Nobuyuki Tashiro, assistant trainer
“He looked good under way in the JBC Sprint but he wasn’t able to quicken over the final furlong. I don’t think it was the dirt or anything like that. I have the feeling he was bothered by his first race with four turns. After that, he went to the farm and then we aimed him for Dubai. He got there and it was cancelled, so he came back to Japan and went to the farm again, then returned to the training center about a month ago. It’s been a long time since his last race but he’s come along well. His movement was good in work last week. It’ll be his first mile in about 2 years and he has finished within 0.2 seconds of the winner in a Grade 1 mile at Tokyo (2018 NHK Mile Cup). Now that he’s older he’s able to settle better, so I don’t think he’ll have a problem. And it’s a course with only one turn, which he’s used to. From watching how he changes leads, it’s clear he’s better racing to the left.”

Fuji Stakes (G3)

Normcore (mare, 5)

Kiyoshi Hagiwara, trainer
“Almond Eye was strong in the Victoria Mile, but if this horse’s start had been better, I think she could have finished better. She was lean and looking good. Even though she was slow out of the gate, she still ran well and her time was fine for a fast 1,600 at Tokyo. After that, we decided we’d go to the Yasuda Kinen depending on how she came out of the race, and since we didn’t see any problems, she had her first fast work last Friday. Her movement was fine and I think she’ll go to the gate looking as she did before the Victoria Mile. The lineup is strong but these conditions suit her. There’s always a scattering at the start, so I’m hoping she’ll come through well and show what she’s got.”

Persian Knight
Persian Knight

Persian Knight (horse, 6)

Hiroshi Kanetake, assistant trainer
“Dubai was cancelled, so we sent him to the farm for a while after he cleared quarantine. He returned to Ritto on May 5 and since he hadn’t raced, he was very fresh. He has worked on the woodchip flat over distance every week at a good pitch and his movement has been good. In fast work on May 27, he looked even more on his toes than he had the week before and his movement had improved. He’s always been a horse that does better with a sharpener so I don’t know how he’ll do without one, but he will be in good shape on raceday.”
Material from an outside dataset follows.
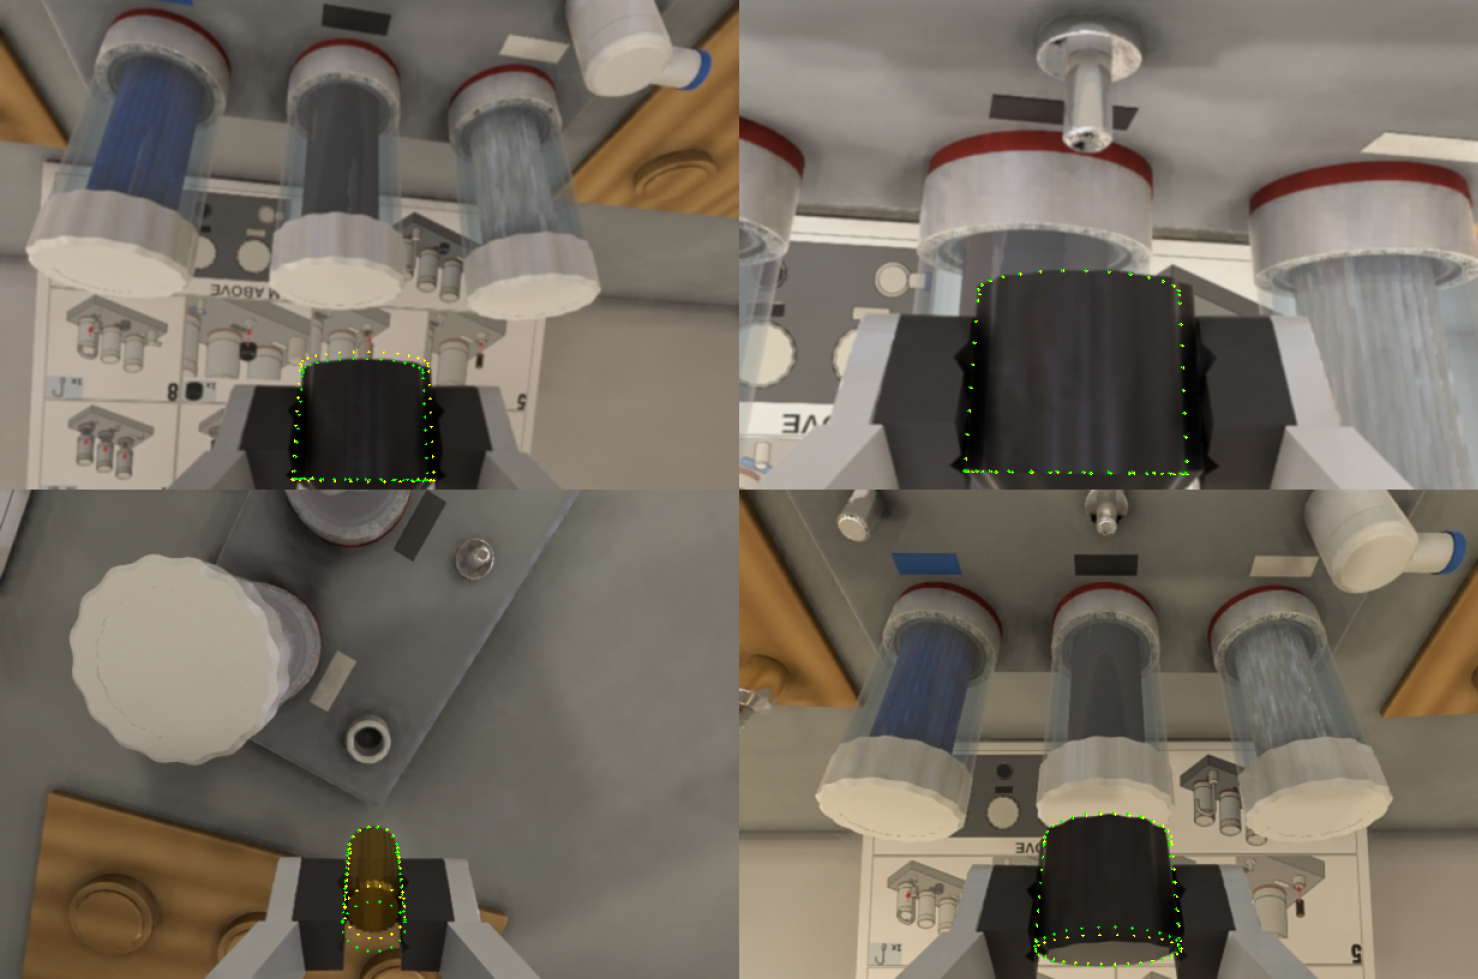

Hakodate Sprint Stakes (G3)
Seiun Kosei

Seiun Kosei (horse, 7)

Hiroyuki Uehara, trainer
“In his last race, the Keio Hai Spring Cup, he had more distance at 1,400 meters and was able to keep something in reserve for the finish, which helped. He was well in hand too and, unlike earlier, when he’d get bothered if another horse came up from behind, he didn’t show any of that in the stretch last time. I’d taken his head cover off to wake him up a bit and I think that helped too. I think he reaped a lot from that race. Looking at that race, I think the mile should work for him. And, it’ll be good if he can hold back and then drive hard in the finish. Otherwise, nothing has changed. Tokyo is favoring those running close to the pace now too and after that it’ll just depend on the trip he gets.”

Vin de Garde
Vin de Garde

Vin de Garde (colt, 4)

Nobuyuki Tashiro, assistant trainer
“In the Yomiuri Milers Cup, the gate opened at just the wrong moment and when it’s a graded-stakes race, breaking late hurts. Still, he was able to quicken up the far outside, which I think was proof of just how much talent he has. On May 28 he worked on the woodchip flat course and was nice and relaxed and ran especially well over the final furlong. We pushed him pretty hard. He’d had a short trip to the farm after his last race but his preparations went well as usual and he’s looking good. He missed the break in the race before last too, and his lack of concentration is a bit of an issue. But, recently, he’s had no problems during gate practice. He’s always a bit wired so I’m not worried about that. His best is still to come but he has learned to settle better and he has matured. I’m looking forward to seeing how well he can do up against this kind of competition.”